PostNapisane: Wto paź 25, 2005 13:48
przez kalewala
Prawdziwa klasyczna koteczka, do domku :)

PostNapisane: Śro paź 26, 2005 8:05
przez kalewala
w górę

PostNapisane: Czw paź 27, 2005 13:43
przez iwcia
Byłam wczoraj w schronisku, kicia przywitała mnie subtelnym miauknięciem, pieszczoch jest z niej straszny :lol:

PostNapisane: Czw paź 27, 2005 17:11
przez Jaga_17
Jesienna dziewczyna :kotek: się przypomina. Domku gdzie jesteś?
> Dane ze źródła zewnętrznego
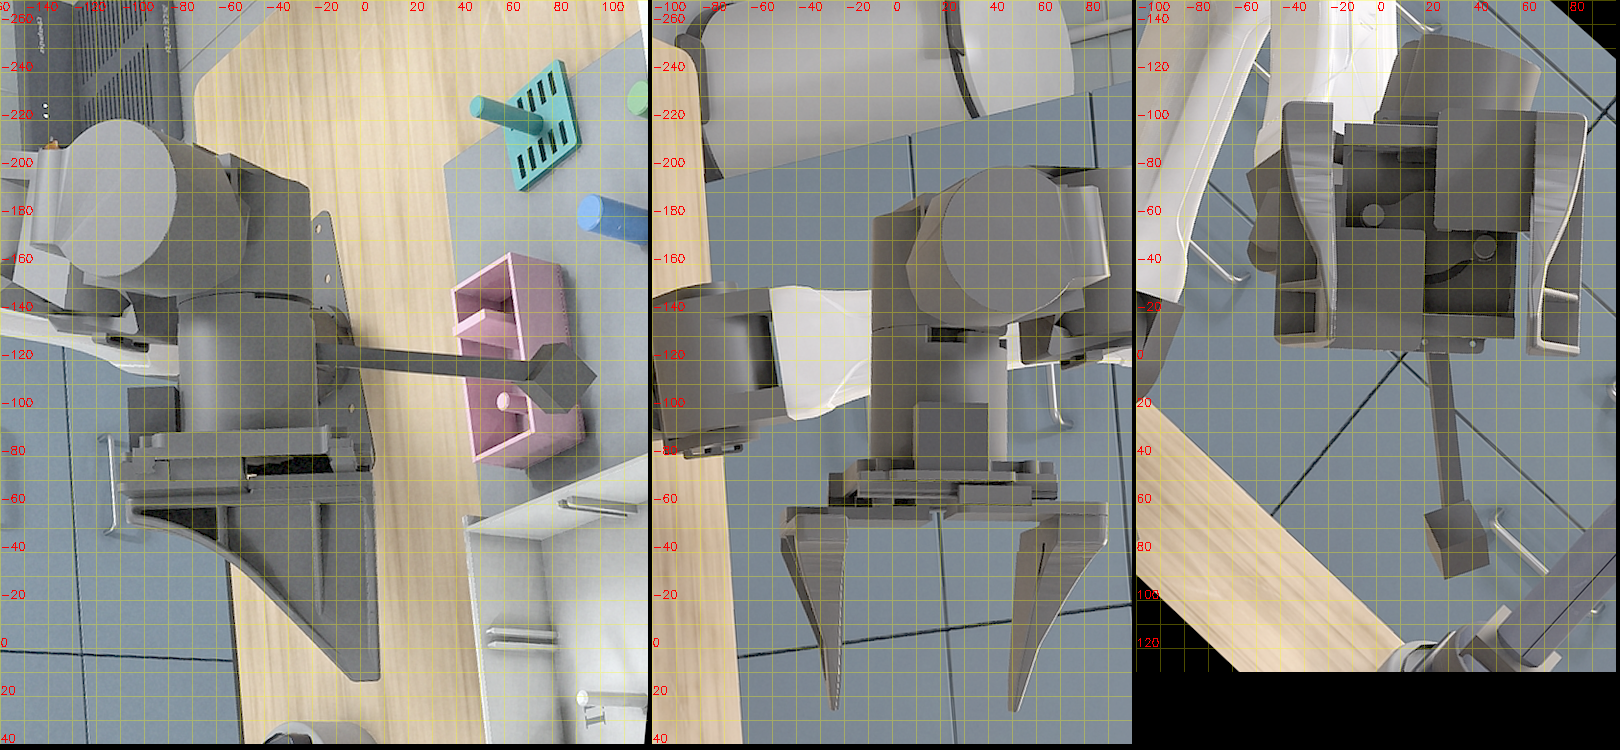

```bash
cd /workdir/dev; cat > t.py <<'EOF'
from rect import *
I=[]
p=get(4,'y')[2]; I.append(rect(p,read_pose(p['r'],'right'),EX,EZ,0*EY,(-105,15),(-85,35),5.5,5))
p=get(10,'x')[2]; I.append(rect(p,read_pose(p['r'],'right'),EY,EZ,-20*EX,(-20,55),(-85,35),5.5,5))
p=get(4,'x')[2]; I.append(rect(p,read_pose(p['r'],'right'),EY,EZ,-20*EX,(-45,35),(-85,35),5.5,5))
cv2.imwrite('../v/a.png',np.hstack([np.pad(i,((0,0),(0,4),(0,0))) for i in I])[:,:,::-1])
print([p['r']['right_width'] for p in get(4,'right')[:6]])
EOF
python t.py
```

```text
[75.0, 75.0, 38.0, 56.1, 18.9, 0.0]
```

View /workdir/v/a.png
PostNapisane: Pt paź 28, 2005 7:29
przez kalewala
Do góry, koteczko

PostNapisane: Sob paź 29, 2005 7:39
przez kalewala
W górę, kochana

PostNapisane: Pon paź 31, 2005 14:39
przez Gość
Wczoraj jak byłam w schroisku to przyszła bardzo miła rodzina, która widziała ogłoszenie o koteczce i po obejrzeniu i rozmowie zdecydowali się na adopcje kotki. :D
Bardzo się cieszę, że kicia zamieszka wreszcie w swoim pierwszym prawdziwym domu. :D

PostNapisane: Pon paź 31, 2005 14:40
przez kalewala
:D :D :D

PostNapisane: Pon paź 31, 2005 14:40
przez kalewala
:D :D :D - można zamknąć wątek kotka poszukującego domu

Re: Buro-biała koteczka chce wiedzieć co to jest dom-już wie

PostNapisane: Pon paź 31, 2005 14:42
przez Gość
iwcia pisze:Mieszkam w takim nieprzyjemnym miejscu w dużej klatce, razem z koleżankami, ale czuję się samotna. Taka jedna fajna duża przychodzi czasami, bardzo ją lubię, biegnę do niej jak tylko ją zobaczę, zawsze mnie pogłaszcze, podrapie pod brodą, mogę wdrapać się jej na kolana i posiedzieć, czuję się wtedy tak bezpiecznie. Bardzo chciałbym z nią pójść, ale ona mówi, że nie może mnie zabrać, opowiada mi tylko o domu, o ludzkich kolanach, o misce która zawsze jest pełna, o ciepłym i miękkim łóżku, nie pamiętam nic z tego. Jestem tutaj już tak długo, nie wiem co to dom, co to jest łóżko i nie pamiętam miski, która jest zawsze pełna. Duża obiecała, że mi to wszystko pokaże.
Tak się boje jak odchodzi, że już więcej nie przyjdzie i nie zabierze mnie i będę musiała mieszkać tutaj już końca i umrę sama bez swojego człowieka.


ObrazekObrazek


Ta drobna buro – biała koteczka większą część swojego życia spędziła w łódzkim schronisku :( , trafiła tam jak miała ok. 6 miesięcy, została zamknięta w kociarni z dorosłymi kotami i tam jest do dziś. :cry: Teraz ma 2 lata i bardzo chce mieć dom, jest uroczą subtelną koteczką, bardzo kocha ludzi.